投資信託で考えると、その商品の詳しい内容(運用哲学、投資対象資産、手数料、分配金の有無など)が中心的情報にあたる。そしてメディアや評価機関による評価、あるいは広告やイベント協賛などによるブランド・イメージなどが周辺的情報であると整理できる。関与が高い人であれば、中心的情報である商品の手数料や、リスク・リターン、シャープ・レシオを比較したり、具体的にどのような銘柄に投資をしているのかを確認したり、分配金はどの程度出ているかといったことを積極的に調べるかもしれない。より関与の低い人であれば、新聞や雑誌の売れ筋ランキングなどの情報を参考にする程度かもしれない。しかし、これですら多少なりとも関与があり、購入意思があるケースで、資産形成の必要性を認識していない若年層は、そうした新聞や雑誌の記事には目もくれないだろう。

どうすれば良いという明確な答えはない。
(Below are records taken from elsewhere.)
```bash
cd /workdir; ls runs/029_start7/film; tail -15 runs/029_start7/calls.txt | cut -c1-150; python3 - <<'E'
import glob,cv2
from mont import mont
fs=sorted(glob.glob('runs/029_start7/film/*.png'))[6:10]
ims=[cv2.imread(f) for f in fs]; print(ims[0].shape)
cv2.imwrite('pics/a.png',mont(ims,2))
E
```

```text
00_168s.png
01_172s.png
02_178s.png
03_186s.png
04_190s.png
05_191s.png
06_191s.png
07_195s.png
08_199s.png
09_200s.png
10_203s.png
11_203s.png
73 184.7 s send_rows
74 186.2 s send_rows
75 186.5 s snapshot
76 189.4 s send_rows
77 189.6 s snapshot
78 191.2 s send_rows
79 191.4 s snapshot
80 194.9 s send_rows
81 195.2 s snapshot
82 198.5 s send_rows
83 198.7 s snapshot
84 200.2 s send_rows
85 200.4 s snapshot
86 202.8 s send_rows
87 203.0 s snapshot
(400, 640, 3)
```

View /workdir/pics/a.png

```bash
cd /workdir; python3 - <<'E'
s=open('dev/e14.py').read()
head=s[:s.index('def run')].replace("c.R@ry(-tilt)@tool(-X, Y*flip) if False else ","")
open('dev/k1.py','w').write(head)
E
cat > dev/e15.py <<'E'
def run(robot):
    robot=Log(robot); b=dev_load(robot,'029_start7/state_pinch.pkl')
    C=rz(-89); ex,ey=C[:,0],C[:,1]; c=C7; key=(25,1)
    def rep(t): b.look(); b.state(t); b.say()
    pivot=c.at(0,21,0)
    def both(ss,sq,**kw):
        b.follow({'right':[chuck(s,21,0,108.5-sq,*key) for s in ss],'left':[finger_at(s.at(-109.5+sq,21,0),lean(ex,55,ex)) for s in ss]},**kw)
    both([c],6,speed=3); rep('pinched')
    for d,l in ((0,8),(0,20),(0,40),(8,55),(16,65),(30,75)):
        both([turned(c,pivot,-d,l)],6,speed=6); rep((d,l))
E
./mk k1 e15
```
しかし、例えば、同じように若年層の関心をつかむために努力している消費財などの業界の取り組みは参考になるだろう。

例えば、若者の車離れが喧伝される自動車業界では、数年前にホンダのシビックのCMが大きな話題となった。一般に車のCMといえば、荷物をたくさん積載できることや、車のデザイン性、山道を爽快に走っている姿などをアピールするものが多い。しかし、このCMでは車は脇役として短時間登場するだけで、商品性は全くアピールしていない。若者の認知度が高いバンドやアニメ映画の監督が出演し、独特の世界観を展開する映像が受けた。また、オンエアに先立ちバンドのホームページではカウントダウン画面が設置され、注目の集まる中で新曲とCMが公開されるという工夫もあり、SNSで大きな話題となった。結果的に、このCMはその年のJapan YouTube Ads Leaderboardで第1位を獲得し、好調な販売に貢献した。中心的情報ベースの従来の金融商品の広告には見向きもしなかった消費者層に、どうすればスタートラインに立ってもらえるのかを模索する上で、考えさせられる例だ。

取り残された層を放置してはならない

なかなか進まない若年層の資産形成への取り組みには、上述のように若者自身に問題認識を持ってもらうことが重要である。特に、関心の薄い層、取り残されたと思ってあきらめている層に対し、基礎的な知識の普及と、関与の向上を図る必要がある。

資産運用会社などの金融機関は、自社の商品の中心的情報を大量投下する以前に、まずは若者と接点を持てるように周辺的な情報にも気を配ることが大事である。ただでさえ資産運用、投資に対しては「わからない」「怖い」というイメージがあるのだから、信頼感を得られるようなイメージ・アップの努力に加えて、資産形成に関心が持てない若年層、取り残されたと思ってあきらめているかもしれない人たちに訴求するメッセージの発信が不可欠であろう。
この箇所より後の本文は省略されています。